Prove that $\ln(x)$ is not uniformly continuous on $(0, \infty)$

Question

Prove that $\ln(x)$ is not uniformly continuous on $(0, \infty)$

I have written a proof of this but I am not sure whether or not it's formally correct.

Assume that this function is uniformly continuous. Let's put $\epsilon = 1$. Now, choose $x$ and $y$ so, that $|x-y| < \delta$. Now, set $x= \delta$ and $y = \frac{\delta}{1000}$. Now, by definition of uniform continuity: $$|\ln(x) - \ln(y)| < 1 \iff |\ln(\frac{x}{y})| < 1 \iff \ln(1000) < 1$$ Contradiction.

Could you tell me whether the method I used is correct?

Answer 1

You're not quite there yet, be a bit more precise:

Suppose $f(x) = \ln(x)$ is uniformly continuous. Then, taking $\varepsilon=1$ there must be some $\delta > 0$ such that

$$\forall x,y \in (0,\infty): |x-y| < \delta \rightarrow |f(x) - f(y)| = |\ln(\frac{x}{y})| < 1$$

Then define $x = \delta>0$ and $y = \frac{\delta}{100}>0$ and note that this obeys $|x-y| = \delta\frac{99}{100} < \delta$ while $\frac{x}{y} = \frac{\delta}{\frac{\delta}{100}} = 100$ and $\ln(100)> 1$ contradiction, so no such $\delta$ can exist.

Answer 2

With $x_n=\frac {2}{n} $ and $y_n=\frac {1}{n} $, we have

$$\lim_{n\to+\infty}(x_n-y_n)=0$$ but $$\lim_{n\to+\infty}(\ln (x_n)-\ln (y_n))=\ln (2)\ne 0$$ thus $x\mapsto \ln (x) $ is not uniformly continuous at $(0,+\infty) $.

Answer 3

Your proof is correct but could be improved. What about the following changes? Assume that this function is uniformly continuous. Let's put $ϵ=1$. For a given $ \delta >0$, set $x=δ$ and $y=δ/1000$. Now $|\ln(x)−\ln(y)|=|\ln(x/y)|=\ln(1000)>1$.

Answer 4

Another attempt;

Let $\epsilon=1$ be given.

Assume there is a $\delta >0$ such that

$ |x-y| \lt \delta$, with $ x,y \in (0,\infty)$, implies

$|f(x)-f(y) |\lt 1$.

Choose $x_n = e^{-n}$, $n\in \mathbb{N}$.
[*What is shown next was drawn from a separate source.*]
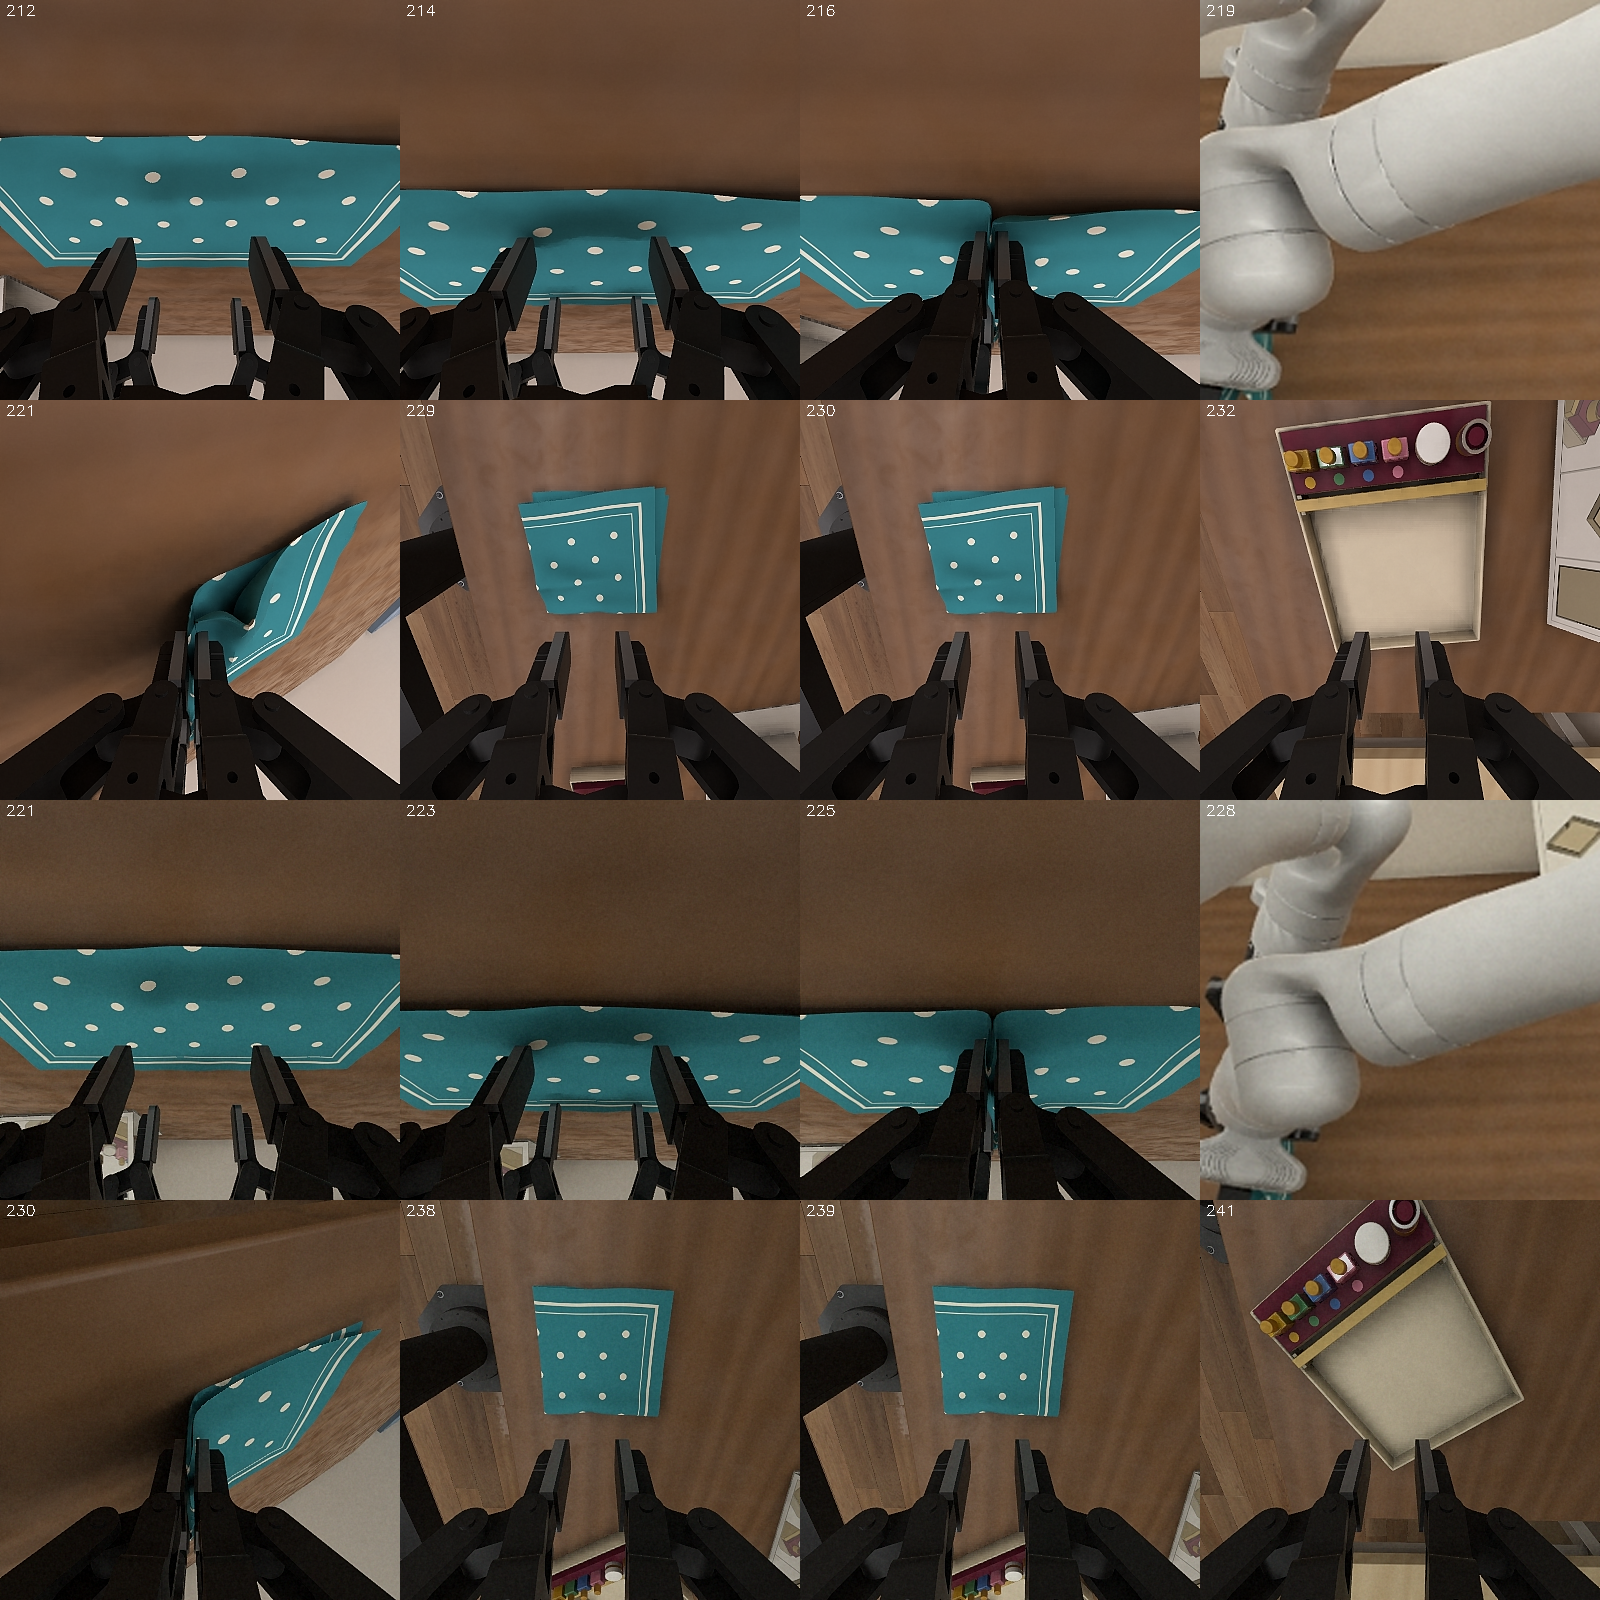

$ \lim_{n \rightarrow \infty}x_n=0$.

Hence $x_n$ is a Cauchy sequence:

For $\delta $ there is a $m_0$, such that for $n,m \gt n_0$

$|x_n-x_m| \lt \delta.$

Choose $m=m_0$, and consider:

$|\log x_n - \log x_{m_0}| = $

$|-n +m_0| \lt 1.$

Choose n large enough to get a contradiction.